By Kim Grauer 11 minute read

Any technology that offers benefits to the world at large can also be abused by bad actors for their personal gain. Operators in the technology industry need to stamp out abuse to ensure users feel safe. Done successfully, this should see illicit use of the technology make up a diminishing share of total use over time.

This sort of progress can be seen in the cryptocurrency industry. Over the last three years, illicit activity has declined to be 0.15 per cent of transactions in 2021 – a significant decrease from 3.37 per cent in 2019.

However, the Chainalysis Mid-Year Crypto Crime Update revealed that from January to July 2022, US$1.9 billion was stolen in hacks and services. Much of this can be attributed to the rise in funds stolen from decentralised finance (DeFi) protocols. As DeFi is becoming more popular it’s experiencing growing pains, with illicit activity in this sector on the rise in terms of both raw value and as a share of all transactions. In fact, total value received by DeFi from illicit addresses surpassed US$2 billion over the past year.

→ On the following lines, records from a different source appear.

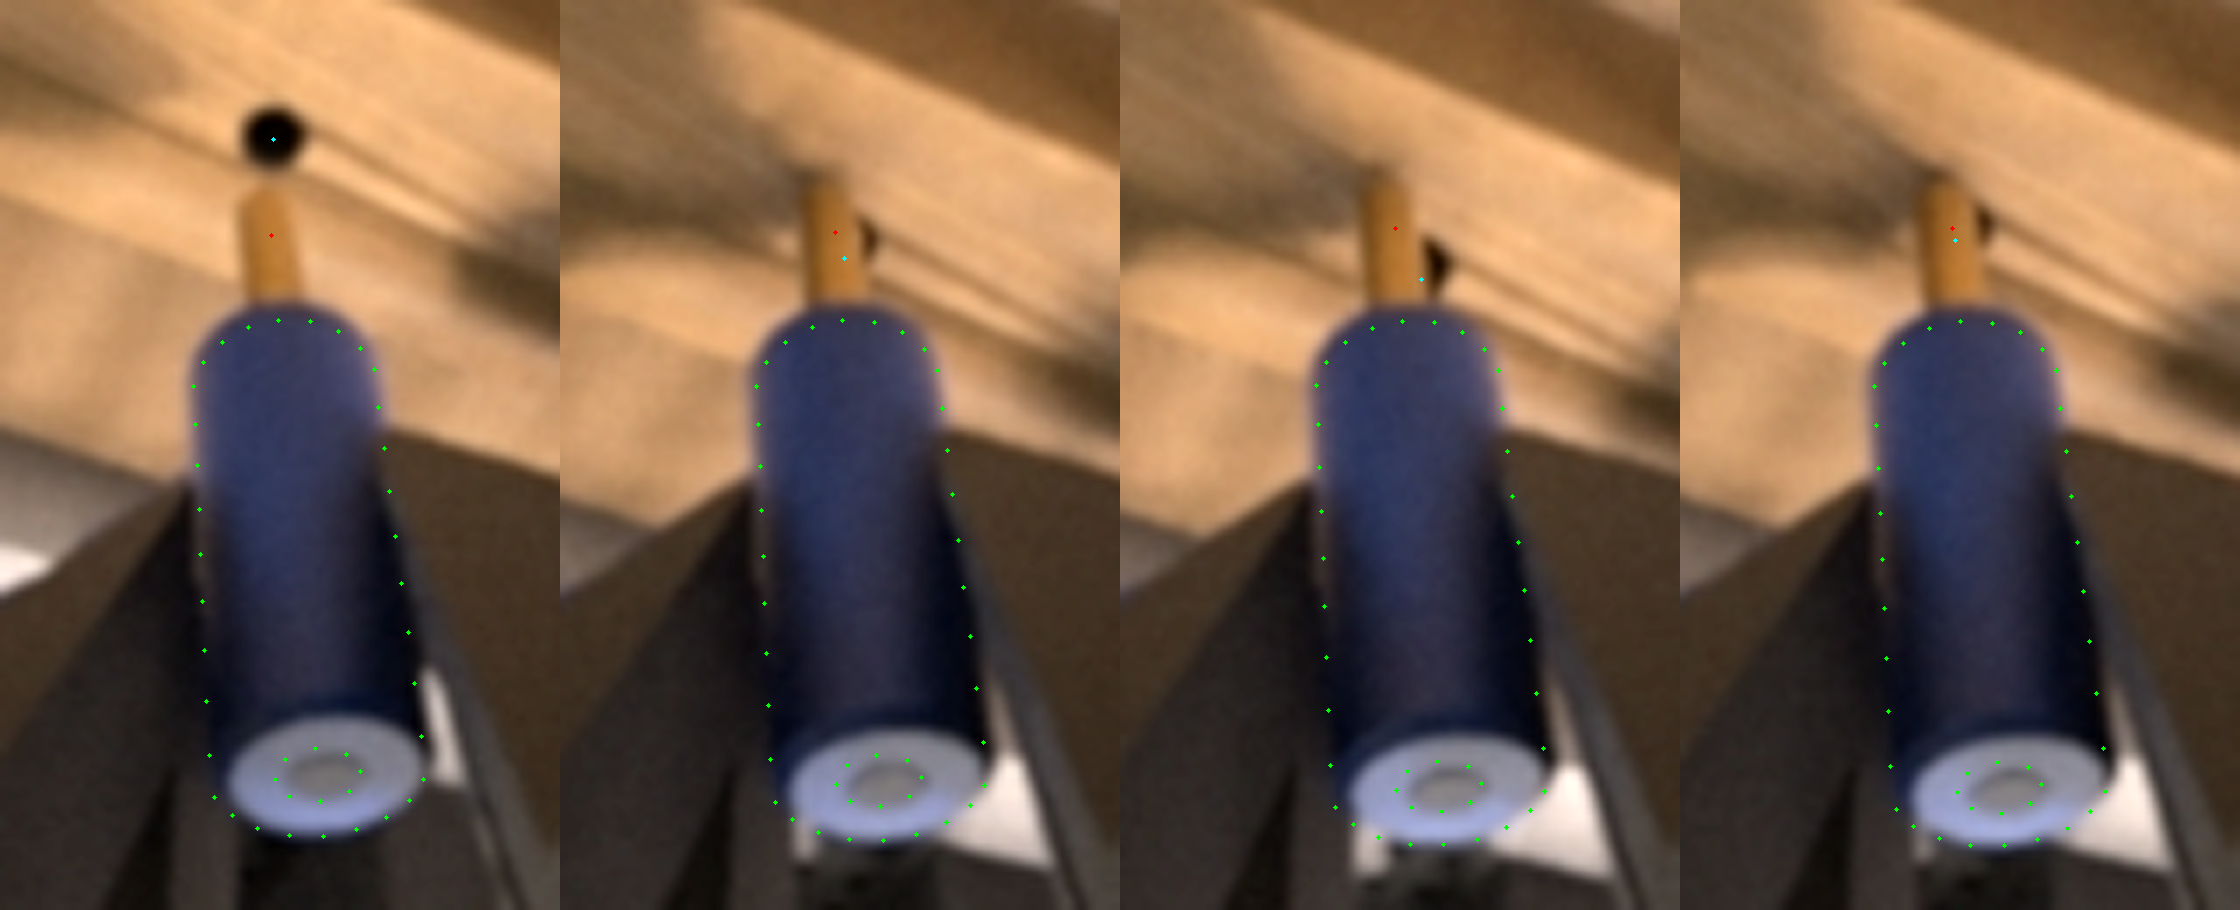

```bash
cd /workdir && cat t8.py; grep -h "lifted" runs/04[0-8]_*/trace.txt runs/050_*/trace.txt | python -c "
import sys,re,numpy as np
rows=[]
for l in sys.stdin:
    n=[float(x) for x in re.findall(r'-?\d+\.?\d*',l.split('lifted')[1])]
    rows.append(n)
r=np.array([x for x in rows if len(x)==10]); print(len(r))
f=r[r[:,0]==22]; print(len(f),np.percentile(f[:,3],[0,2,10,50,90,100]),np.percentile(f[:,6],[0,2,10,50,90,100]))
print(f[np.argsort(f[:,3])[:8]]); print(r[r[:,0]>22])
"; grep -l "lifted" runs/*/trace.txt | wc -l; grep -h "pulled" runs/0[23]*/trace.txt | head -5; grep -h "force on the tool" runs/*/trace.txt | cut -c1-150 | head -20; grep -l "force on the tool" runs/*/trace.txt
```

The rise of illicit DeFi transactions has hit two main areas: theft of funds through hacking and abuse of DeFi protocols for money laundering.

DeFi protocols are the go-to hacking target

DeFi protocols have become the go-to target for hackers looking to steal cryptocurrency, accounting for 97 per cent of the US$1.68 billion stolen in 2022. This is because their open source code can be studied ad nauseum by cybercriminals and it is possible that the incentive for protocols to reach the market and grow quickly led to lapses from security best practice.

Almost US$1 billion of the stolen value has gone to groups associated with the North Korean government, entirely based on hacks of DeFi Protocols.

This data goes to show that shoring up the defences of DeFi protocols against hackers isn’t only a matter of building trust with users so that DeFi can continue to grow. It’s also a matter of international security.

DeFi based money laundering on the rise

DeFi based money laundering represents an increasing share of all funds sent from illicit addresses to services since 2020. Last year, DeFi protocols became the largest recipient of illicit funds, accounting for 69 per cent of all funds sent from addresses associated with criminal activity.

Why is this the case? Because DeFi protocols allow users to trade one type of cryptocurrency for another, making it more complicated to track the movement of funds. Unlike centralised services, DeFi protocols provide this ability without taking “know your customer” (KYC) information from users, which is a win for criminals.

It is also another area where North Korean hackers are leading the way. For example, the Lazarus Group used several DeFi protocols to launder funds after stealing over US$91 million of crypto from a centralised exchange. They were able to swap a variety of ERC-20 tokens for Ethereum. Using DeFi protocols, the hackers then went on to send the Ethereum to a mixer and swap it again to Bitcoin. Finally, the Bitcoin was moved to several centralised exchanges where it was liquidated for cash. This goes to show how hackers can abuse DeFi protocols for money laundering.

Importance of safety and compliance

Safety, compliance and regulation have become increasingly important in the cryptocurrency space. We shouldn’t expect theft to drop based on cryptocurrency market movements the way scamming does. As long as crypto assets held in DeFi protocol pools and other services have value and are vulnerable, bad actors will try to steal them.

The industry needs to shore up security and educate consumers on how to find safe projects to invest in. Law enforcement must also continue to develop their ability to seize stolen crypto to the point that hacks are no longer worthwhile.

DeFi regulation is a space which has yet to fully evolve. Headquartered in France, the Financial Action Task Force has provided guidance to monitor the growth of, and illicit financing risks associated with, DeFi and NFT markets and unhosted wallets. The draft EU regulation on Markets in Crypto Assets has also touched on this issue, however there has yet to be formal action taken on a global scale.

The foundational question of how best to tackle decentralised platforms that can run autonomously without support of a central company or person to deliver services from crypto-exchange to lending and beyond, remains front of mind.

Kim Grauer is director of research at Chainalysis.